Esta secção não podia terminar sem uma alusão a uma figura muitas vezes ignorada e desprezada. Sem a sua experimentada autoridade (começava quase sempre por aspirante e até mesmo como escriturário) as relações entre europeus e os indígenas teriam atingido (na maioria das vezes, por culpa dos europeus) proporções bem graves. Um exemplo que deve de ficar registado sem que tal signifique menosprezo por outros é o caso do chefe de posto Farinha, que esteve à frente do posto de Kibokolo, durante muitos anos. Comecemos por lembrar a forma como deixava que o seu cabo de cipaios o orientasse nos mambu, assuntos em que a população do Kibokolo solicitava que definisse, através da sua acção de juiz, quem era o culpado. O chefe Farinha, muitas vezes fingia não ter percebido bem o assunto. Quando isso acontecia o cabo de cipaios fazia com que a fundação, a dita queixa, fosse de novo relatada. A paciência do chefe de posto não se esgotava, sabia perscrutar tanto o que ia no íntimo do seu ajudante como dos representantes das famílias envolvidas na questão. Conhecia‑lhes os usos e os costumes, por norma, acabava por encontrar uma solução (aparentemente) pacífica. Sabia que depois já na vata, o problema se estenderia por muitos dias, devido ao facto de exercerem a justiça (ao mesmo tempo) dois chefes: o chefe tradicional mfumu a nsanda, representante do poder matrilinear, e o chefe representante do governo português mfumu a luyalu. As funções das duas autoridades não se sobrepunham, mas os conflitos gerados pela competência face aos destinos dos contratos dos trabalhadores e a consequente situação da família do mesmo eram motivo de acesas discussões. Por consequência, a dinâmica desse processo laboral gerava também gravíssimos problemas à administração do governo, em Maquela do Zombo.
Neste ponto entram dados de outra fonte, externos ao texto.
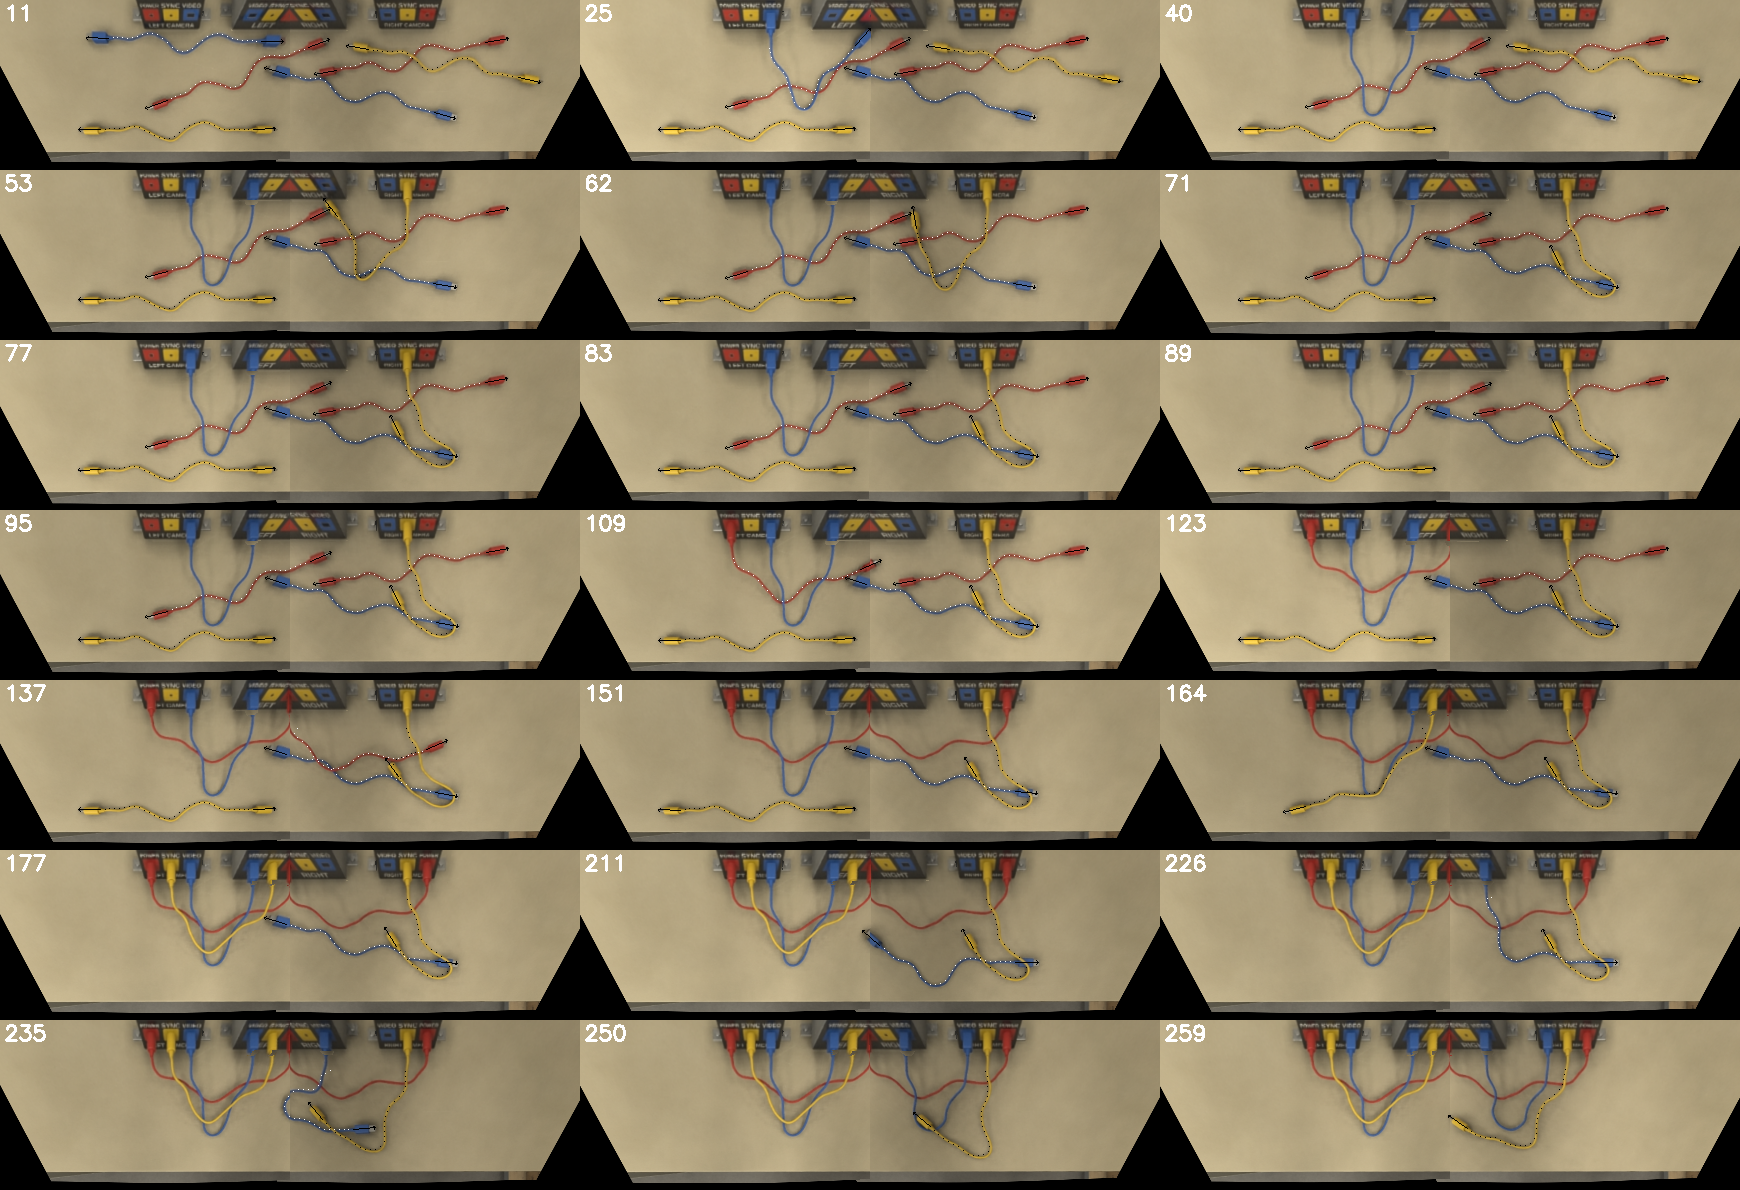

Via‑se assim o chefe de posto (quando era competente) a ser muitas vezes injustamente punido por acções para as quais não tinha sido preparado na Escola Superior Colonial, em Lisboa. Tinha de actuar por intuição, recordando lições captadas na administração do concelho. Para conhecer a mentalidade das populações necessitava de tempo, e aqui, mais uma vez, o cabo de cipaios era de incontornável importância. Quando era posto perante problemas que envolvessem especialmente comerciantes europeus e populações zombo, tinha de ter em conta os princípios e maneiras de agir de cada um dos intervenientes. Quantas vezes dava uma ordem para ser transmitida ao soba, que lhe vinha depois dizer que “Sim senhor, está tudo direito senhor chefe”, e ao verificar o resultado da ordem chegava à conclusão que nada tinha sido executado, ou (muitas vezes por simulação) estava tudo, ao contrário, do estabelecido. Voltava o chefe Farinha a explicar tudo de novo como se nada tivesse dito antes. Uma das questões mais importantes eram as que se prendiam com a família zombo. Certas atitudes que, na Europa, são à primeira vista tidas como criminosas, não são mais do que o resultado do conceito que o zombo tem da sua família, julgando‑se superiores a todos, nada aprendendo, segundo eles, por exemplo, com os muxikongo ou mayaka. Dos povos do norte de Angola deve ser aquele que mantém mais vivas as suas tradições. Subjugados, só depois da primeira Guerra Mundial, vivendo numa fronteira planáltica com rápido acesso ao ex‑Congo Belga, actual República Democrática do Congo, não admira que, pelo que a nossa exposição tem revelado, que continuem altaneiramente senhores.